A new answer, too, on taxes: "No," McCain said Tuesday, when asked flatly whether he would raise taxes. "Pretty much anything you can tax, [Obama] wants to tax it more."
(Just in time. These tough words from The Wall Street Journal editorial page: "One of the miracles of this Presidential election campaign is that John McCain still has a chance to win, notwithstanding his best attempts to kick it away. In his latest random policy improvisation, the Arizona Senator tried to give up the tax issue. . . . Such mistakes also help explain the continued lack of enthusiasm for Mr. McCain among many conservatives.")
Yet in the attacks, McCain has his own brand at stake: "The old happy warrior side of Mr. McCain has been eclipsed a bit lately by a much more aggressive, and more negative, Mr. McCain who hammers Mr. Obama repeatedly on policy differences, experience and trustworthiness," Michael Cooper writes in The New York Times.
"By doing so, Mr. McCain is clearly trying to sow doubts about his younger opponent, and bring him down a peg or two. But some Republicans worry that by going negative so early, and initiating so many of the attacks himself rather than leaving them to others, Mr. McCain risks coming across as angry or partisan in a way that could turn off some independents who have been attracted by his calls for respectful campaigning."
Mike Murphy offers his advice, for free and on the record: "I think the campaign does have to be careful about its tone. . . . A pure attack tone could be perilous."
In the same vein: "For four days, Sen. John McCain and his allies have accused Sen. Barack Obama of snubbing wounded soldiers by canceling a visit to a military hospital because he could not take reporters with him, despite no evidence that the charge is true," Michael D. Shear and Dan Balz write in The Washington Post.
"The attacks are part of a newly aggressive McCain operation whose aim is to portray the Democratic presidential candidate as a craven politician more interested in his image than in ailing soldiers, a senior McCain adviser said," Shear and Balz continue. "They come despite repeated pledges by the Republican that he will never question his rival's patriotism."
"The candidate who started out talking about high-minded, civil debate has wholeheartedly adopted Mr. Rove's low-minded and uncivil playbook," per The New York Times editorial.
That's not to say it doesn't work: The New York Times' Jim Rutenberg looks at McCain's "public relations coups" in getting media play for his ads: "Mr. McCain's campaign has proved particularly adept at getting such free air time in recent weeks, as news stations endlessly repeat the advertisements, which feature provocative visuals that can fill time during a relative lull in the campaign season," he writes.

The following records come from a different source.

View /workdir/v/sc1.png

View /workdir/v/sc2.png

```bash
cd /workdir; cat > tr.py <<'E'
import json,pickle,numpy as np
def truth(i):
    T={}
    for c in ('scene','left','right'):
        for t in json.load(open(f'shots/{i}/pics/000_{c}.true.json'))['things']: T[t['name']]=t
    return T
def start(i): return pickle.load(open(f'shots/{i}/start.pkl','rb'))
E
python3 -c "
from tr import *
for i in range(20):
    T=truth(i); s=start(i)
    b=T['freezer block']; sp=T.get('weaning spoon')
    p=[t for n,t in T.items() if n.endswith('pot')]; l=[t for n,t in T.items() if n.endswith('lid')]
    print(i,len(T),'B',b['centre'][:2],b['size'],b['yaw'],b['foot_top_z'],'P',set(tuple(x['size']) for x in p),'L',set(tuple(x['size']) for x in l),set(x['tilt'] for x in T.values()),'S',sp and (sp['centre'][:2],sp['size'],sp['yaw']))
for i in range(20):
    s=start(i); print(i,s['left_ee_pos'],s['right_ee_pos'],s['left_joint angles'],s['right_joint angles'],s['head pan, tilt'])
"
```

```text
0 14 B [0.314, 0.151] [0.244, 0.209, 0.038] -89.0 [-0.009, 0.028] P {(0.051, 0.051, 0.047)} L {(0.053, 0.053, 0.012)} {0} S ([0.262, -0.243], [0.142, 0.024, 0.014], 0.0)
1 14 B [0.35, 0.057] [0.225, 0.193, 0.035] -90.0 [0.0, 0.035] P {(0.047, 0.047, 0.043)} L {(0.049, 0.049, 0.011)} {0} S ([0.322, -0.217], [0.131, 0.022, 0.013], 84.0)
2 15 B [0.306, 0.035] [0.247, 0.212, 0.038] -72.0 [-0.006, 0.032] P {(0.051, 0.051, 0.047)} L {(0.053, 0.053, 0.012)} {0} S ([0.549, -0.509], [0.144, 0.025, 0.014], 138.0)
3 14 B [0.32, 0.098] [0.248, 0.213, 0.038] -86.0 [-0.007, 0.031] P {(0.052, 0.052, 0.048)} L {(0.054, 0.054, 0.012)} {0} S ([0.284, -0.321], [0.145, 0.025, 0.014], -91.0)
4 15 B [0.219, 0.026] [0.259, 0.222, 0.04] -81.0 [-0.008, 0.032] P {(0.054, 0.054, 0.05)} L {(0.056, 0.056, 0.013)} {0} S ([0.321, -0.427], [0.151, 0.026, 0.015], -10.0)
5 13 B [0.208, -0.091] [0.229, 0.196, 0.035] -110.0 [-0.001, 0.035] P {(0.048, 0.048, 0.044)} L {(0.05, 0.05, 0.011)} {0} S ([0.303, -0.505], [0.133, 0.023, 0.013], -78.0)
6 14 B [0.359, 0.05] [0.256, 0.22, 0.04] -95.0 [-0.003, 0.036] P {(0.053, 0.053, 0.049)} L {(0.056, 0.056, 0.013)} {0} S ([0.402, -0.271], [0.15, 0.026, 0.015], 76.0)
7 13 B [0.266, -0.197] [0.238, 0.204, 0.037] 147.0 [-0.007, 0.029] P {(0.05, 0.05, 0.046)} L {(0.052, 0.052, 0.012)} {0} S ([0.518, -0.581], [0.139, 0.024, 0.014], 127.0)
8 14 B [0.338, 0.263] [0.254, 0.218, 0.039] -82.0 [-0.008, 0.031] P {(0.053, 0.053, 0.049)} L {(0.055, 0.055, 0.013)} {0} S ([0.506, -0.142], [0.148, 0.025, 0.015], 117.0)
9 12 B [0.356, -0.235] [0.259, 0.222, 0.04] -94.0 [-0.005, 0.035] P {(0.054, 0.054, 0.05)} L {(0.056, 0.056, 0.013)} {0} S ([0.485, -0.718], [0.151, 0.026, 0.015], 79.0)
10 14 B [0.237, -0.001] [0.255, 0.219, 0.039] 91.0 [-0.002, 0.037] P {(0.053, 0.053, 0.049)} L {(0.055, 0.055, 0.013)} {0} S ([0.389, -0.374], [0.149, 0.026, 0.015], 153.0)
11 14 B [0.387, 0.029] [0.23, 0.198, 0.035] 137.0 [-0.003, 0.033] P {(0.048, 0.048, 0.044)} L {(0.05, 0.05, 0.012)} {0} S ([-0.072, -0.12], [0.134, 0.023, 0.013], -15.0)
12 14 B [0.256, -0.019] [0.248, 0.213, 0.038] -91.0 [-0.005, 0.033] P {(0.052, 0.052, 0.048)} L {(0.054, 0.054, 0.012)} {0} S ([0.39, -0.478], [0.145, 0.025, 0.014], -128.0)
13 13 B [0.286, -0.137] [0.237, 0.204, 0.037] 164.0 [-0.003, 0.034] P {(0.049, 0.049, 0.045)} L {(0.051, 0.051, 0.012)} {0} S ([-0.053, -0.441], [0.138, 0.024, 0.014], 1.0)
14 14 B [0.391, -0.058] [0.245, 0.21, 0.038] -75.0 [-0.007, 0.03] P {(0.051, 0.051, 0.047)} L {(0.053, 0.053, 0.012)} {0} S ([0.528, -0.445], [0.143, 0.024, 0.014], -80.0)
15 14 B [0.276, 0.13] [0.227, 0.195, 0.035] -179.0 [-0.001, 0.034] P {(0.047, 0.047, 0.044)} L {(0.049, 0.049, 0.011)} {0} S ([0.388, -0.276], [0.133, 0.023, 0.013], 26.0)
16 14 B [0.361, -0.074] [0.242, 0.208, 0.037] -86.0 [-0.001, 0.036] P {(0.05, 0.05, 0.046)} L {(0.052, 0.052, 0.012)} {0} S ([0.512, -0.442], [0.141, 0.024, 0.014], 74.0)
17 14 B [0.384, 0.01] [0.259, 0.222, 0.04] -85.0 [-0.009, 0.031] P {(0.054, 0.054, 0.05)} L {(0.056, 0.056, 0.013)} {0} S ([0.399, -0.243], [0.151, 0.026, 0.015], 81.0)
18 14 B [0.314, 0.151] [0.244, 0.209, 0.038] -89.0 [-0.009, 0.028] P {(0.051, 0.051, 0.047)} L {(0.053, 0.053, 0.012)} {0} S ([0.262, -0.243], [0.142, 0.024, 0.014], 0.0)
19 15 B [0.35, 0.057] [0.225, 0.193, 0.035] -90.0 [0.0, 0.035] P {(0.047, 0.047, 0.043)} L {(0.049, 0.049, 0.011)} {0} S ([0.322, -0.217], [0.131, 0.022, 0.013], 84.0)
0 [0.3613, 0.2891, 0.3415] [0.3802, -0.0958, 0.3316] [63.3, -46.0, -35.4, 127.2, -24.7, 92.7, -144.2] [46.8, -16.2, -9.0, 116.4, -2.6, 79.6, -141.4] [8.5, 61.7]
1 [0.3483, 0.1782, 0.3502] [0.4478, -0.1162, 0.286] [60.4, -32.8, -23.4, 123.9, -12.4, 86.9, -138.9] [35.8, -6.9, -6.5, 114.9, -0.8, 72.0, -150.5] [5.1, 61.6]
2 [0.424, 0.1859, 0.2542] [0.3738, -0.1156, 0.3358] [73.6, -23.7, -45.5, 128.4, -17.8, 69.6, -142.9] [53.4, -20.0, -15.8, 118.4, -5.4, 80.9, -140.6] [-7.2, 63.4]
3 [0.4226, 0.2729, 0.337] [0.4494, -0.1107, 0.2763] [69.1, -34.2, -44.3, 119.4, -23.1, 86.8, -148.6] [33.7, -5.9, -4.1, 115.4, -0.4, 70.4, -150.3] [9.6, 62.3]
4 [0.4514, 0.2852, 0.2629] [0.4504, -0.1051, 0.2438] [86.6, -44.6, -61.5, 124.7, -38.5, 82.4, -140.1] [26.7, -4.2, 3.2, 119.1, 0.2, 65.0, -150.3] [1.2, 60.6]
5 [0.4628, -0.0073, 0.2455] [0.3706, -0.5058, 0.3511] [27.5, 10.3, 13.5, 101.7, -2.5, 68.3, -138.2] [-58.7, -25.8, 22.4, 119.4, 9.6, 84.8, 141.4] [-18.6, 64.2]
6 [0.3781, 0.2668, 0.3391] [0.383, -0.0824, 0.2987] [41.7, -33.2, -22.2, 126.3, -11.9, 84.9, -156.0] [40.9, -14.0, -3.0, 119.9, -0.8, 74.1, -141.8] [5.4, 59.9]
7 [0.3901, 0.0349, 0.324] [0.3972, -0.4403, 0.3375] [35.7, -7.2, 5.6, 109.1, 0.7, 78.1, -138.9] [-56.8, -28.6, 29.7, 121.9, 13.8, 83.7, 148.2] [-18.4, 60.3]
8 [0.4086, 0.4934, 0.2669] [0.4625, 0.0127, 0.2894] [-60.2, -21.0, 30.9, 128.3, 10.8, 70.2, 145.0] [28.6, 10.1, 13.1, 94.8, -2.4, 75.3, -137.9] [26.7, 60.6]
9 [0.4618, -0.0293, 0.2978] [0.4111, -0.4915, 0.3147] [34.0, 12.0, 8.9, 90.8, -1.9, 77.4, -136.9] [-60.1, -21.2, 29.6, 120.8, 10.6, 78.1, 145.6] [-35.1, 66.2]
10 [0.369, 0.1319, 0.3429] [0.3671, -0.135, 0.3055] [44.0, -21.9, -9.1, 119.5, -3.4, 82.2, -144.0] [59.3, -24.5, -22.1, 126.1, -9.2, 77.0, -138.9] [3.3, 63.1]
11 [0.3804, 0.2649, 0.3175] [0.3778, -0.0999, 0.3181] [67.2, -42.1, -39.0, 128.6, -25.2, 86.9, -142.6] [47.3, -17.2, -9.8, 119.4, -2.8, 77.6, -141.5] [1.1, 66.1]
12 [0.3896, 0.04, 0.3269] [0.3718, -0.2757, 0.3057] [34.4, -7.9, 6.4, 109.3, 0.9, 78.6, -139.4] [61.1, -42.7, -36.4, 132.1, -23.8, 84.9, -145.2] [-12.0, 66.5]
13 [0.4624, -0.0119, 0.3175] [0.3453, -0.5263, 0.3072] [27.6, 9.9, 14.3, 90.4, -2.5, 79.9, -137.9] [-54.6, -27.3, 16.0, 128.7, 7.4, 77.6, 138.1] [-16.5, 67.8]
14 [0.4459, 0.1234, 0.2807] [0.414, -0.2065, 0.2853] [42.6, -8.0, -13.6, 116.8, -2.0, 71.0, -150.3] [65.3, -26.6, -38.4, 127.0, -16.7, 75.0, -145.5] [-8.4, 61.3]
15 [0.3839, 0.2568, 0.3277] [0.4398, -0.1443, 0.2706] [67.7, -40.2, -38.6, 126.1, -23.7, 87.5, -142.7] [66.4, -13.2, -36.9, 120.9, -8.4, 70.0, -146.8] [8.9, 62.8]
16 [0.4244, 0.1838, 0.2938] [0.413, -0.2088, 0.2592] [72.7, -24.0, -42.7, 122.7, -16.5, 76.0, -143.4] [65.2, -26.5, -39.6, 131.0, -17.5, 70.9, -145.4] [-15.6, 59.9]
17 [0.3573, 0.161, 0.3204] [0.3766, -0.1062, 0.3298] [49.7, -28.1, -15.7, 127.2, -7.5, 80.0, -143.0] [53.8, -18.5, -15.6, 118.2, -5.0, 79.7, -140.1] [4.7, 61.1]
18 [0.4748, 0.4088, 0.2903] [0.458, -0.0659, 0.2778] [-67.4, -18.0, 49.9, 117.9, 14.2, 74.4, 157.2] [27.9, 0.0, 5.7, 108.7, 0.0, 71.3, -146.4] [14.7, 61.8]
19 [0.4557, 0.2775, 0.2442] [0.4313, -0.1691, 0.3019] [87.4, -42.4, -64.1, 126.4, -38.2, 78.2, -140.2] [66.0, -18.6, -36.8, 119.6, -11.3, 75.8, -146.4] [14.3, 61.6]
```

Why that's critical, Part One: "More Americans will see presidential campaign ads before Election Day because of Democrat Barack Obama's deep pockets and his quest to expand the number of competitive states in his race against Republican John McCain," Martha T. Moore writes in USA Today.
Part Two: "What sets [Obama] apart from his predecessors is that he may actually have the money to attack his rival's base on a broader scale and in a more sustained way than any candidate before him," Politico's Jeanne Cummings reports. "The process has already begun. The Illinois senator last month began airing ads and opening offices in Virginia, North Dakota, Colorado and a handful of other states that have voted Republican in recent cycles."
The big spending has begun: "Since the end of the nomination season on June 3, more than a combined $50 million has been spent by the McCain and Obama teams to air more than 100,000 ads, according to a new report released by the Wisconsin Advertising Project," per ABC's David Chalian.